Paola didn’t deign to grace this with rational opposition. She picked up the salad and walked towards him. ‘Go see if Chiara has set the table.’

Chapter Five

He read through the files that night before going to sleep and found in them evidence of a world he had perhaps known existed but about which he had known nothing either detailed or certain. To the best of his knowledge, there were no transvestites in Venice who worked as prostitutes. There was, however, at least one transsexual, and Brunetti knew of this person’s existence only because he had once had to sign a letter attesting that Emilio Marcato had no criminal record, this before Emilia could have the sex listed on her carta d’identita changed to accord with the physical changes already made to her body. He had no idea of what urges or passions could lead a person to make a choice so absolutely final; he remembered, though, being disturbed and moved to an emotion he had chosen not to analyse by that mere alteration of a single letter on an official document: Emilio – Emilia.

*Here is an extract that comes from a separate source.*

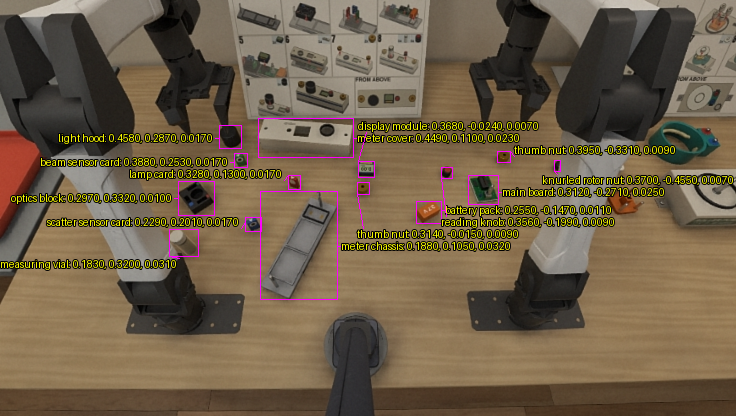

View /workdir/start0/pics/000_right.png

The men in the file had not been driven to go so far and had chosen to transform only their appearance: face, clothing, make-up, walk, gesture. The photos attached to some of the files attested to the skill with which some of them had done this. Half of them were utterly unrecognizable as men, even though Brunetti knew that was what they were. There was a general softness of cheek and fineness of bone that had nothing of the masculine about them; even under the merciless lights and lens of the police camera, many of them appeared beautiful, and Brunetti searched in vain for a shadow, a jut of chin, for anything that would mark them as men and not as women.

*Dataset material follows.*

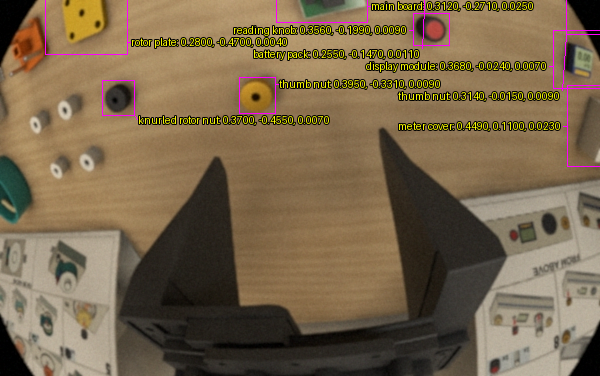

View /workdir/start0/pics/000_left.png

Sitting beside him in bed and reading the pages as he handed them to her, Paola glanced through the photos, read one of the arrest reports, this one for the sale of drugs, and handed the pages back to him with no comment.

‘What do you think?’ Brunetti asked.

‘About what?’

‘All of this.’ He raised the file in his hand. ‘Don’t you find these men strange?’

Her look was a long one and, he thought, replete with distaste. ‘I find the men who hire them much stranger.’